Quanto inquina veramente l’industria della bellezza?
Sostenibilità

Quanto inquina veramente l’industria della bellezza?

Il settore della cosmetica è, dati alla mano, uno di quelli che inquina di più con i suoi imballaggi non riciclabili. Che direzione stanno prendendo le aziende?

L’industria della bellezza produce miliardi di unità di imballaggio non riciclabili: a dirlo è Zero Waste Week che, nel solo 2018, ha registrato circa 120 miliardi di involucri in materiale plastico ad alto impatto ambientale.
Siamo lontani, dunque, da quella realtà scintillante che ci viene propinata nelle pubblicità: i dati ci restituiscono un universo sommerso fatto di plastiche che, nella peggiore delle ipotesi, finiscono nei nostri oceani danneggiando irrimediabilmente l’ecosistema.

Secondo il documentario della BBC Blue Planet II, più di 8,3 miliardi di tonnellate di plastica sono state prodotte dagli anni '50 e circa il 60% di queste è finito in discarica o nell'ambiente naturale. Dalle rilevazioni Unearthed di Greenpeace , buona parte dei rifiuti plastici prodotti nell’Europa occidentali sono finito in siti di rifiuti illegali in Malesia , che è diventata la principale destinazione mondiale per la plastica dopo la Cina. Le conseguenze sono sotto gli occhi di tutti, consumatori e ricercatori: per l’ONU, nel 2050 i nostri oceani avranno più plastica che pesci.

Il problema non è solamente negli imballaggi: alcuni ingredienti per la cura della pelle, inclusi BHA (idrossitoluene butilato) e BHT (idrossanolo butilato), conservanti spesso presenti negli idratanti e nel trucco, sono stati associati a potenziali danni ambientali. L’ossibenzone, uno dei principali ingredienti delle creme solari, è responsabile dello sbiancamento della barriera corallina.Clicca qui per approfondire!

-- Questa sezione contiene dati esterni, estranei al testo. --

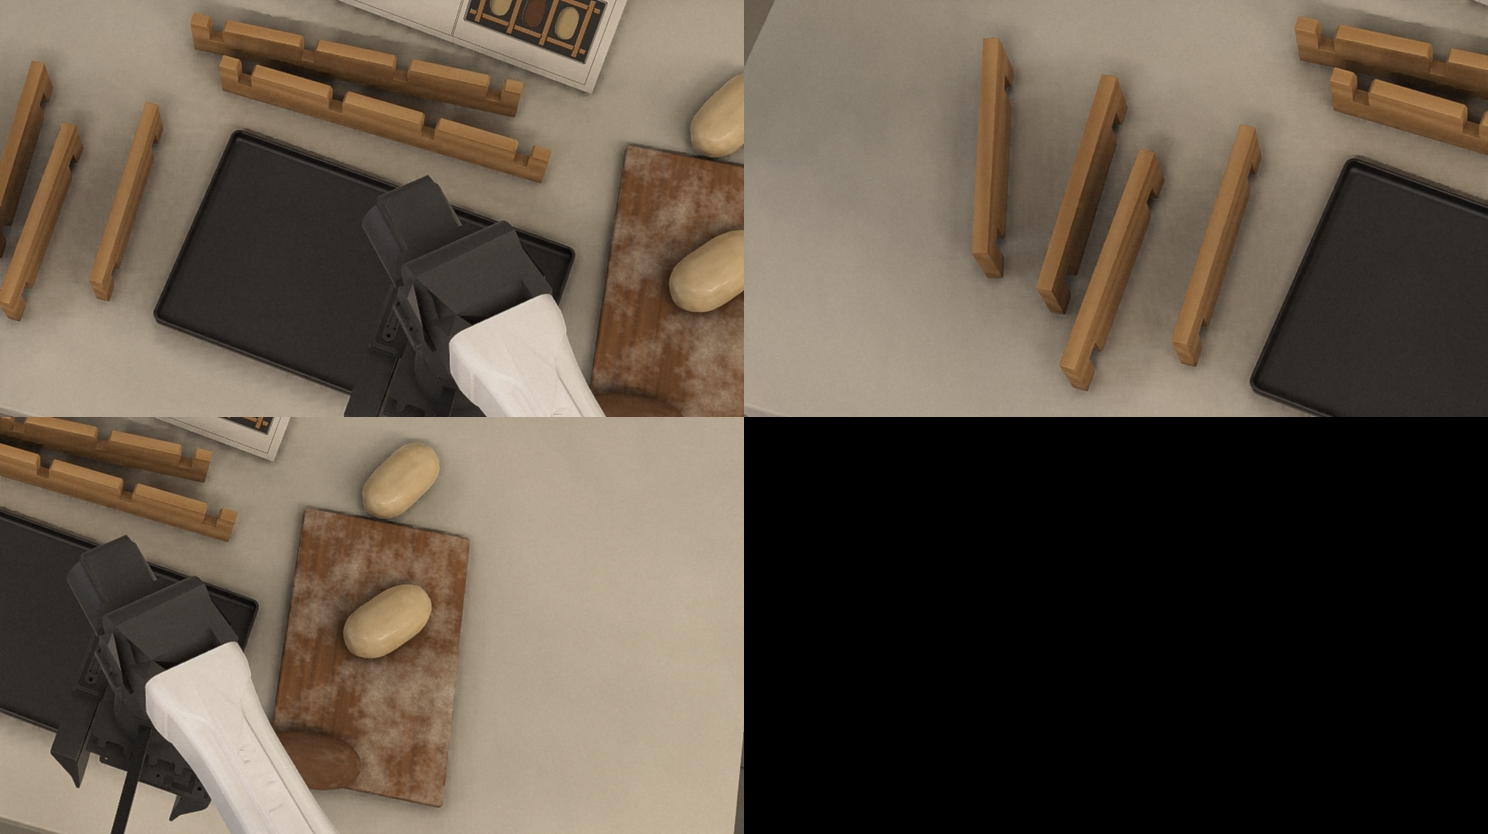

Come invertire la rotta e limitare al minimo l’impatto ambientale degli imballaggi cosmetici? Ci sono diverse soluzioni alternative alla plastica, come la bioplastica, un bio-polietilene derivato principalmente dalla canna da zucchero, 100% rinnovabile. Oltre alle plastiche di origine vegetale, ci sono anche altri modi per limitare l’impatto ambientale del packaging: uno di questi, ad esempio, consiste nell’eliminarlo del tutto. In questo, Lush Cosmetics insegna: nei suoi store, gran parte dei prodotti sono distribuiti senza alcun packaging. Molte aziende stanno sperimentando materiali alternativi per la creazione di prodotti di bellezza: ad esempio Bogobrush produce spazzolini 100% riciclabili, realizzati con plastiche al loro secondo ciclo di vita oppure biodegradabili, composti da bioplastica mescolata con il materiale vegetale di scarto delle aziende agricole americane.

Sul tema dell’inquinamento da plastiche c’è un’attenzione sempre crescente da parte dei consumatori. Secondo un sondaggio condotto da Unilever, un terzo dei consumatori ha ammesso di acquistare da marchi che rendono chiare le loro credenziali di sostenibilità . Anche le grandi aziende stanno cambiando la loro percezione sul tema, cominciando ad adottare misure concrete contro l’inquinamento plastico. Chanel sta investendo in Sulapac , una start-up finlandese che produce imballaggi sostenibili da un materiale biodegradabile privo di microplastiche, ottenuto da trucioli di legno certificati FSC e leganti naturali.


Attualmente circa 250 dei colossi del business, che insieme costituiscono il 20% di tutti gli imballaggi di plastica nel mondo, hanno collaborato con la Ellen MacArthur Foundation per impegnarsi a ridurre il loro utilizzo di plastica quando non strettamente necessario. L’obiettivo è quello di rendere, entro il 2025, tutti gli imballaggi in plastica riutilizzabili e/o utilizzare materiali compostabili.